В это время радисты приняли радиограмму. Нам предлагалось найти площадку для посадки самолетов.
Ввиду того, что в Освейском районе стали скапливаться карательные отряды, что говорило о готовящейся экспедиции, мы решили искать площадку в лесной местности. Для этой цели выбрали озеро Страдное.
Наступила оттепель, на льду появились лужи. Лед почернел. Нужно было торопиться, чтобы не утопить самолеты. Но с Большой Земли радировали: низкая облачность не дает возможности вылететь.
Каратели между тем сжимали кольцо. Мы предупредили об этом штаб партизанского движения.
В один из вечеров, когда совсем уже стемнело, все услышали рокот моторов. Дежурные бросились поджигать сигнальные костры, но над головой пронеслась немецкая «рама».

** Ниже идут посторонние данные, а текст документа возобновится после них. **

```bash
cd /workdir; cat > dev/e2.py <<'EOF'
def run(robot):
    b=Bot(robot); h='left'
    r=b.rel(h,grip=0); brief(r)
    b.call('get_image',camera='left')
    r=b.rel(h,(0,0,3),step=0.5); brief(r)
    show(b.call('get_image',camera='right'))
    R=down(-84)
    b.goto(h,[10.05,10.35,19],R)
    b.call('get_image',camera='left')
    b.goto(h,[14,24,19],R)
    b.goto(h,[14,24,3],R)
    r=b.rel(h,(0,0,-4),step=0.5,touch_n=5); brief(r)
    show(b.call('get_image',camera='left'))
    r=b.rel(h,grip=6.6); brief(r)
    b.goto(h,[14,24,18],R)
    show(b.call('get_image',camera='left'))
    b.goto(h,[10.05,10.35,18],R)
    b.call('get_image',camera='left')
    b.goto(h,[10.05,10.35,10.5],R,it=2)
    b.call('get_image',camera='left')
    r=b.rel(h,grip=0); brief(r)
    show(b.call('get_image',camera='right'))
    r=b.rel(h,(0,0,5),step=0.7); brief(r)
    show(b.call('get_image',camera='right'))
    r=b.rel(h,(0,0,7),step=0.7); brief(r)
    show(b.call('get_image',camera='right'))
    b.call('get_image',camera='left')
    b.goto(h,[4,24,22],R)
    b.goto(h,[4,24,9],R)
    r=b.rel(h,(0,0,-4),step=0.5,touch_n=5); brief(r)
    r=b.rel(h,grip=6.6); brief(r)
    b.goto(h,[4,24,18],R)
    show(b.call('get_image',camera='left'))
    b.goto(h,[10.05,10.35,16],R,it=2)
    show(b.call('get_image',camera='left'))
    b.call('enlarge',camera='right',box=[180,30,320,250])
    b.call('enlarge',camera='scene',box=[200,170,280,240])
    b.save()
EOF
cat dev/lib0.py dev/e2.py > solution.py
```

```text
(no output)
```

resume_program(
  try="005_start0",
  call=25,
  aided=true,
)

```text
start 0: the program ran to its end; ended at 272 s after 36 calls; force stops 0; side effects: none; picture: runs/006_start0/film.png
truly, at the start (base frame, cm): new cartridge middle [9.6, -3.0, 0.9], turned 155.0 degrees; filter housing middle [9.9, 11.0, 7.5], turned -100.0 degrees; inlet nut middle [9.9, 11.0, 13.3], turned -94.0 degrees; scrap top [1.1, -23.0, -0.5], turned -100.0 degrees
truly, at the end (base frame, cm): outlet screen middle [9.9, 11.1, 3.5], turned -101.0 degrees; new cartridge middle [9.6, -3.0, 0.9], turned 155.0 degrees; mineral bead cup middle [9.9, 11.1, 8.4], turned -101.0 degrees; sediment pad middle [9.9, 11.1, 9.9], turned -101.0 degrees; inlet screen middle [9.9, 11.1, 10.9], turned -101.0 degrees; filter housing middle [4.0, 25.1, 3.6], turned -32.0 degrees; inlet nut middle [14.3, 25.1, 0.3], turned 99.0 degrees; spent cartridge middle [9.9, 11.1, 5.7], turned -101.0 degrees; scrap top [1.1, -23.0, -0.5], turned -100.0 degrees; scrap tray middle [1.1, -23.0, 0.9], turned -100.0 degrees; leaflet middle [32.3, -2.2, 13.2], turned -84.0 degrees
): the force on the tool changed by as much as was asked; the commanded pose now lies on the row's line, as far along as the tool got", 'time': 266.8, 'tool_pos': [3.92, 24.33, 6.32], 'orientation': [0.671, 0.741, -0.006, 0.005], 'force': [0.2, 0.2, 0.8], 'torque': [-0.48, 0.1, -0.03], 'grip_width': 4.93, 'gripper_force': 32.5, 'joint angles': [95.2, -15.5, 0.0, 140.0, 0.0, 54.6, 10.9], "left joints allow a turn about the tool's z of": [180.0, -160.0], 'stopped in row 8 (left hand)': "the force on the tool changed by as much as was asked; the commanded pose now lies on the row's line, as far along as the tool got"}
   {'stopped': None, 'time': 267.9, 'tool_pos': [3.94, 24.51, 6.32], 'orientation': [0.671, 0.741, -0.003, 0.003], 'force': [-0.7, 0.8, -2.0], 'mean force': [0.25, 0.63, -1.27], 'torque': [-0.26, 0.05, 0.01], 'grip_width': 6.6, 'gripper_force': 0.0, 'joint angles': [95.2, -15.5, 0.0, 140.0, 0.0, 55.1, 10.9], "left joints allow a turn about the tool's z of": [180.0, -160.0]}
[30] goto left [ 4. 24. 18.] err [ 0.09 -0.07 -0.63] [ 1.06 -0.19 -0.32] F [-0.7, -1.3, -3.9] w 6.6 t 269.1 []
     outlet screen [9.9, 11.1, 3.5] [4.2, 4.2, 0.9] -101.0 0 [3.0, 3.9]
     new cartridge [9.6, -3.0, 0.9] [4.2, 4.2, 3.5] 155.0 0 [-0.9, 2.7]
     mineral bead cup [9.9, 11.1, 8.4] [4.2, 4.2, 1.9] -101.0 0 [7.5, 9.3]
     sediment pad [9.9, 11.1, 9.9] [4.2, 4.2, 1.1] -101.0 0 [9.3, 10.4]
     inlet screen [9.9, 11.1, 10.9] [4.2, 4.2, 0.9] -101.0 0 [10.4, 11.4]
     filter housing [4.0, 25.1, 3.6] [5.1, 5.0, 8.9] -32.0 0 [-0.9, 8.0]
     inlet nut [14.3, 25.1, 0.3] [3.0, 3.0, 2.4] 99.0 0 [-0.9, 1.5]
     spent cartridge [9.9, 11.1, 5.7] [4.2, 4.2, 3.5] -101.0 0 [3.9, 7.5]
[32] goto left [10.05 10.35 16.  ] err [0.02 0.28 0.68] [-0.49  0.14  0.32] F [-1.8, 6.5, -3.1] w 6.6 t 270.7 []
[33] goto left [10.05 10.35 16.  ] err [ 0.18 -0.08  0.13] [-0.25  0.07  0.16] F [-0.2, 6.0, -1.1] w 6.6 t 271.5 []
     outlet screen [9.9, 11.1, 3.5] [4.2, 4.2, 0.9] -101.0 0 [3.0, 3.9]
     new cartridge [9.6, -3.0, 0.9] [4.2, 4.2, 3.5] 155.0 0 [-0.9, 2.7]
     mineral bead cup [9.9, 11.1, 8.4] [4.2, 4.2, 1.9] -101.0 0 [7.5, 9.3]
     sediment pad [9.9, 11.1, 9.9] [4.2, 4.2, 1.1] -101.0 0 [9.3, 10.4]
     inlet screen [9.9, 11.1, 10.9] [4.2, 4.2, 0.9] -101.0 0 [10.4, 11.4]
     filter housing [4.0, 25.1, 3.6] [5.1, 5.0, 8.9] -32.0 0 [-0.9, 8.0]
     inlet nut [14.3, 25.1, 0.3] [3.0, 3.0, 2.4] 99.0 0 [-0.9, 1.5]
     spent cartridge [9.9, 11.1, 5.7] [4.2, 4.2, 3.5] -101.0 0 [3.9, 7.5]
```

Около полуночи к нам на лед опустился ПО-2. Летчик вручил Назарову бумагу, которая здесь же была расшифрована. Командование партизанского штаба приказывало нам вылететь в советский тыл. Комбриг велел радистам коротко запросить подтверждение. Оно было получено.
На первых машинах отправили раненых и больных, в числе которых был и Григорий Заритовский.
Те из нас, которые должны были покинуть вражеский тыл, отдавали оружие и боеприпасы местным партизанам.
— Придется лететь обратно — дадут, а здешним товарищам оружие пригодится, — рассуждали мы.
Назаров распорядился доставить на озеро спасенных под Полоцком детей.
— Возьмем с собой, не пропадать же ребятишкам, — сказал комбриг.
В каждую машину садились по три человека — двое в люльки на плоскости и один в фюзеляж. Пассажиру, сидящему в фюзеляже, давали на руки ребенка — «довеска», как называли партизаны малышей.
Уже лед на озере совсем размяк и подоспевшие каратели стали обстреливать из автоматов наш аэродром, когда последний самолет улетел на Большую Землю. В этом самолете летел комбриг Назаров.
В конце мая 1944 года бригада имени Дениса Давыдова была вновь послана в тыл врага. Совместно с частями Советской Армии партизаны приняли участие в изгнании фашистов из пределов Калининской области.
В июле территория области была полностью очищена от оккупантов. Многие народные мстители дошли с советскими войсками до логова агрессора и отпраздновали там победу.
Встреча у костра. Бывшие партизаны (слева направо): В. И. Терещатов, А. И. Штрахов, А. Р. Соловьев, Н. А. Волков и В. Ф. Рыбаков.
У могилы Лизы Чайкиной (слева направо): мать Лизы — Ксения Прокофьевна, родители погибшего партизана Володи Павлова — Александра Федоровна и Максим Павлович — и бывший командир партизанского отряда Терещатов В. И. Июнь 1961 г.